Each prepared dishes that showcased his or her particular expertise, and none lacked in taste or creativity.
The chefs were Sadruddin Abdullah, Jamie Barnes, Micheal Bowling, Gregory Collier, Anthony Denning, Sam Dotse, Barry Francois, Brandon Green, Sydney Green, Chianti Peck, Quientina Stewart, and Greg Williams. They were joined by Johnson & Wales University student chefs Chanyil Johnson and Elena Lindsey.
No two dishes were alike. And receiving a plate from each chef as I walked from station to station was like unwrapping a new Christmas present each time.
Among the 12 stations were two bars lead by mixologists DiSean Burns and Justin Hazelton. As soon as I entered the building, I was greeted with spiked eggnog topped with a dash of nutmeg. What a way to say hello!
The Groove 8 Band provided a music menu that set the mood for an upbeat and festive affair.

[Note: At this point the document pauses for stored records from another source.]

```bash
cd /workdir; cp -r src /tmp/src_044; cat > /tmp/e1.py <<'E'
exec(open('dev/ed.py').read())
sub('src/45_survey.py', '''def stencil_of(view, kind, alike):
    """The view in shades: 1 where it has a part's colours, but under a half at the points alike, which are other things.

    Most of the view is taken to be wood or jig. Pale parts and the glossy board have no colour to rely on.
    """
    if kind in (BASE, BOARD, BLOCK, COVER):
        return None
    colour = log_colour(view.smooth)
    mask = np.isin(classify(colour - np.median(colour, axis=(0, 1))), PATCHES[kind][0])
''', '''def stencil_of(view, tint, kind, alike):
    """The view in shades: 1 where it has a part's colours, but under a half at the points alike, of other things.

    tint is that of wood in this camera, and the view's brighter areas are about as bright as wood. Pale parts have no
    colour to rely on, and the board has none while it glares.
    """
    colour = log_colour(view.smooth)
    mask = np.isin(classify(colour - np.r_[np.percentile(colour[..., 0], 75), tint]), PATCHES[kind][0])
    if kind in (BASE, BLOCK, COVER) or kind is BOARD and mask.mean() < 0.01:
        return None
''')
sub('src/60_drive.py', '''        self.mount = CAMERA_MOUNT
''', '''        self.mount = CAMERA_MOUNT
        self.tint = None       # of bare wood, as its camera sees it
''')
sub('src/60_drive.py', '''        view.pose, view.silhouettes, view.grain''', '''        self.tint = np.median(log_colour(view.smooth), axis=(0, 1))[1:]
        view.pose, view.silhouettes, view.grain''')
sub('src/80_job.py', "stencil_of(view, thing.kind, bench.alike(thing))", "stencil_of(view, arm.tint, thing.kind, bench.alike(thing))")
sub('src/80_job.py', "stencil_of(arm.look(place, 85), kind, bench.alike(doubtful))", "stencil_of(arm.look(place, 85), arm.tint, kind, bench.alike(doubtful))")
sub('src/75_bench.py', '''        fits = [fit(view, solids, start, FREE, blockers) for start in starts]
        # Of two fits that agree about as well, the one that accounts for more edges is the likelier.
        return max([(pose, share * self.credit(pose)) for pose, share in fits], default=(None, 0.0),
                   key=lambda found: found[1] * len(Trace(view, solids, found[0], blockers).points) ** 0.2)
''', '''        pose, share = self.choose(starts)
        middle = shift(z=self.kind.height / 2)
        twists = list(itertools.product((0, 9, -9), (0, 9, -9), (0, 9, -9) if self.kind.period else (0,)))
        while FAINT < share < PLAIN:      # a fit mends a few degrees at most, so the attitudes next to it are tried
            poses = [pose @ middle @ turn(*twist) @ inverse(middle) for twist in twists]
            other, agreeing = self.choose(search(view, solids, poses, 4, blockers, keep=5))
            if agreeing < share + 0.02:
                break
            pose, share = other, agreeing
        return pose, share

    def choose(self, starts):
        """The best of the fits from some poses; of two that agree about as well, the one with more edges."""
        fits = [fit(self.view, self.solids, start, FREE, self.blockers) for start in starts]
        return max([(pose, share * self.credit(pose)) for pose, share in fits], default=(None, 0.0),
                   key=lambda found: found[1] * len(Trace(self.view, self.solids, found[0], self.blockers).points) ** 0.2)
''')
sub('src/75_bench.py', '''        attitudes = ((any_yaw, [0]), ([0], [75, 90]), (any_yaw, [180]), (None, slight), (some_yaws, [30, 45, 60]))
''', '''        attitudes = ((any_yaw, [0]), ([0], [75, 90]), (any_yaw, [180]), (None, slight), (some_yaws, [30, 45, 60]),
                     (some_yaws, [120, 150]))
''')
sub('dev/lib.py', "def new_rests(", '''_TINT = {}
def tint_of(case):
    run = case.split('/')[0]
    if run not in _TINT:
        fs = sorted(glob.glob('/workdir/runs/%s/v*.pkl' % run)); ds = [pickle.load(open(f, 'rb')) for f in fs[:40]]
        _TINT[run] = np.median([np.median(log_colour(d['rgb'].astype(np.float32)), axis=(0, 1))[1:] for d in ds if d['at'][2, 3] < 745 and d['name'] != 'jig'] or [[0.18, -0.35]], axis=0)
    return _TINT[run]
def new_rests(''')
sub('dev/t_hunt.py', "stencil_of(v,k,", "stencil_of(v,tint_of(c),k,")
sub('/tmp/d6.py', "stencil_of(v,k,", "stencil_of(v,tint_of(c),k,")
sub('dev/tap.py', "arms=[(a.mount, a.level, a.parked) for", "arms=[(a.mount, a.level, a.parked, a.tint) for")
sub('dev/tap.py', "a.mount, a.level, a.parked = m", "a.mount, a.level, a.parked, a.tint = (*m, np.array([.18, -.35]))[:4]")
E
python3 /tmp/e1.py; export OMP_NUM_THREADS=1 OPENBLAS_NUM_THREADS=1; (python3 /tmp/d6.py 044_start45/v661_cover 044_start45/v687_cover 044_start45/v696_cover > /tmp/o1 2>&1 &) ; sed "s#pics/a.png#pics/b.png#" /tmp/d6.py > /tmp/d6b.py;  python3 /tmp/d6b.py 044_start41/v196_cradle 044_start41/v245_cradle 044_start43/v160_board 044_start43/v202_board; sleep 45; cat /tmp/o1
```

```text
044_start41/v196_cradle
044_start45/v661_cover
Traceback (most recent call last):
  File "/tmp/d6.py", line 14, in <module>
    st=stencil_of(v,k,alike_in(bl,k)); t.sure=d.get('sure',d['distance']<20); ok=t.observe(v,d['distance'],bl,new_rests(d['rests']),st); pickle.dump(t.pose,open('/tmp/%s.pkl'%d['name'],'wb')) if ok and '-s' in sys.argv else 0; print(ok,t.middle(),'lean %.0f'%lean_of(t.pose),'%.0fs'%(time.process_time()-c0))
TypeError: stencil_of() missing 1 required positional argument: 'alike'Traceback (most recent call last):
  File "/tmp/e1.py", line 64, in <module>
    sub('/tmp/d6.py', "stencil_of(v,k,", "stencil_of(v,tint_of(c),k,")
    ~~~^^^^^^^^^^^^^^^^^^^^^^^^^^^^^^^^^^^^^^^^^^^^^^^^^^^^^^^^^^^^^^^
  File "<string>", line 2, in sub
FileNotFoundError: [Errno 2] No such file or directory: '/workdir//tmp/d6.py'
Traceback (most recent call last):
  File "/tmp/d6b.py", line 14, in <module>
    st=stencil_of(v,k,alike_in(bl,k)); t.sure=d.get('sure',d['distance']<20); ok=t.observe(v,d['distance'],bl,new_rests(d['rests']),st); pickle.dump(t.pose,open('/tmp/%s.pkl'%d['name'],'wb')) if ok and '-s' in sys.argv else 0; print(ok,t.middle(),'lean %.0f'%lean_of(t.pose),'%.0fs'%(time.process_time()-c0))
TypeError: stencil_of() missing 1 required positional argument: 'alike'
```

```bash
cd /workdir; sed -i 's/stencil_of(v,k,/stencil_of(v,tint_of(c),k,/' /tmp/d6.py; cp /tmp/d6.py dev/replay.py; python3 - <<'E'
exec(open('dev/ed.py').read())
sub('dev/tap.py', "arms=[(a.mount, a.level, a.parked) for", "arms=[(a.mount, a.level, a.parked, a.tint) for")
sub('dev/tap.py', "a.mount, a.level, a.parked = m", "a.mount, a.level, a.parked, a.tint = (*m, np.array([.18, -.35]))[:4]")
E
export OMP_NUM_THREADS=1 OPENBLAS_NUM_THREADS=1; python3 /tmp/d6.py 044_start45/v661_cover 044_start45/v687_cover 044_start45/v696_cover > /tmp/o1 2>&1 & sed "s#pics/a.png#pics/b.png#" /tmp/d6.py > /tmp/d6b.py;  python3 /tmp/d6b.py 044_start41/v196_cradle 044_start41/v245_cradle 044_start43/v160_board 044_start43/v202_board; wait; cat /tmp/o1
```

I enjoyed every morsel, but the two dishes I am still thinking about are Chef Abdullah’s maple bacon cronut with orange cranberry sauce and Chefs Brandon and Sydney Green’s maple whisky glazed salmon, sweet potato and collard green waffle and candied pecan.
The love child of the donut and croissant, the cronut has the softness of a donut and the flaky, pull-apartness of a croissant. The sweetness of the glaze and the crunchy bacon bits formed a perfect union. It was truly delectable. Cronuts are now my favorite food group.
Chefs Green seasoned and cooked the salmon perfectly. It was the best I’ve had in quite a while — not over or under cooked. The spices did not overpower the salmon yet provided an exact amount of flavor with each bite.
I couldn’t get over the collard greens being in the waffle mix, but it didn’t take away from the flavor of the waffles. In fact, I could barely taste the collards, which were clearly visible. It was a delightful dish with ingredients I would not have ever thought to marry in a mixing bowl.
Pop-up dinners aren’t the traditional brick-and-mortar dining experience. In fact, they are a perfect anecdote to the predictability of restaurant dining. They also are a great way to try dishes prepared by chefs you likely won’t find in a restaurant kitchen.
The mystique of the pop-up dinner feels exclusive, as if you’ve joined Charlotte’s elite food society.